The Key to Developing Market Research Reports

Filed Under: Best Practices, Market Research, Reporting

Published:

Walt Dickie

Marketing research reports tend toward data-laden step-by-step arguments. Detailed discussion about specific data may – or, to the frustration of clients, may not – lead to a conclusion about the overall business implications of the analysis.

This traditional narrative approach is under pressure from many quarters: a sound bite culture; the sometimes cryptic style of text messaging, Twitter, and email; an increasing reliance on visual display over written exposition; and a general disinterest in, and even distrust of, data and evidence.

How should a report be structured that has the power to change minds and generate consensus?

Many believe that the key lies in more and better graphics and everyone seems to call upon Tufte as a guide to graphic design. His The Visual Display of Quantitative Information (1983), Minard’s famous graph of Napoleon’s march to Moscow and its aftermath, and Tufte’s later books can be found, I think, in every MR industry office, and his influence has been largely responsible for the industry’s infatuation with graphing data.

Yet the more we try to create engaging representations of our data with novel graphical treatments, the more we run the risk of confusing those we hope to excite with our results.

This seems to be an impasse. To grab the attention of an audience that may not already be involved deeply requires novelty, but novelty impairs communication. Now what?
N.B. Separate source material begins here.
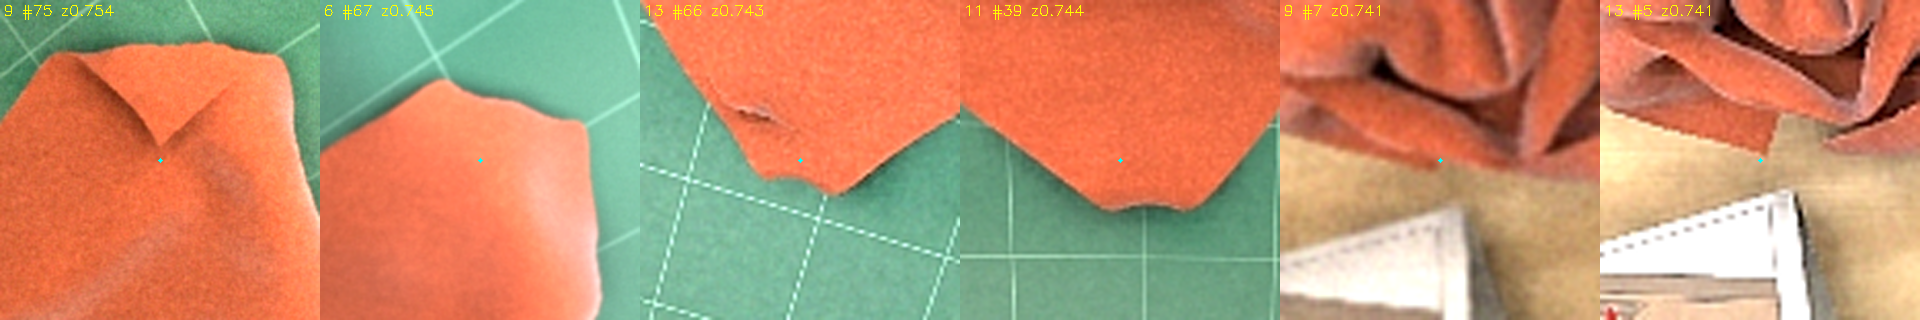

The Poynter Institute is a journalism school in St. Petersburg, and they’ve been conducting studies on the impact of layout and design on newspaper reading since 1990. In 2006, they used three different formats to set up the same news story about bird flu, and then tested the effects of the designs. The information in all three versions was identical. (The three prototypes have apparently been removed from the Poynter web site, which indicates that they have been published in book form.)

The Institute describes them this way (emphasis added): “Prototype 1 was conventional, with headline, narrative and photograph … Prototype 2 contained a narrative story with some of the information broken out in a map and some in a fact box. Prototype 3 was very visual with no traditional narrative. It featured . . . a map, a Q&A, a numbers chart and other graphic storytelling.”

The Poynter study used eye tracking to follow what people were looking at and for how long, and they also tested recall of the stories. Miner again: “Readers read the prototypes for five minutes and then were quizzed on bird flu. Readers of Prototype 3, the one that did away with narrative, got the most answers right. What’s more, these readers came away most interested in the subject of bird flu and most open to learning more.”

This is an amazing result: a non-narrative presentation of the disjointed components of a story generated more reader involvement and better recall of the facts.

This has several implications for MR reporting:

  • It isn’t novelty, “creative” graphics, or bright colors that compel attention; it’s a clear presentation of all of the elements of the story.
  • We are shooting ourselves in the foot by trying to lead an audience through our arguments in step-by-step fashion. This is yet another indictment of PowerPoint, with its bullet-pointed lists on slide after slide. We need to develop a “collage” mentality and present the parts of the story simultaneously.
  • Our reports should encourage a kind of do-it-yourself involvement with the story we want to tell, encouraging the reader to impose order on them. Discussion is likely to be more powerful than exposition. Anything that encourages the audience to work things out for themselves will generate involvement and recall. This means laying out all the steps to the conclusion, but letting the conclusion itself be discovered.
  • We needn’t constantly come up with new graphic formats to present the data we include; in fact, we can rely on the familiarity of standardgraphic forms to enhance the clarity of the presentation. This doesn’t mean we can’t use more creative graphics; only that we don’t need to rely on them to do the job alone.
  • When we use the “infographics” approach, we should avoid a linear narrative, and, instead, strive for a presentation that gives each story element space to breathe and encourages the eye to wander from one to the other.

I’ll let Miner have the final word: “Enjoyable as it may be, linear narrative is nowhere near as predictably efficient as is deconstruction of a story into its…components…the reader creates the narrative rather than having the writer impose it on him or her.”

PS: It is either ironic or pathetic that this post is in the form of an essay.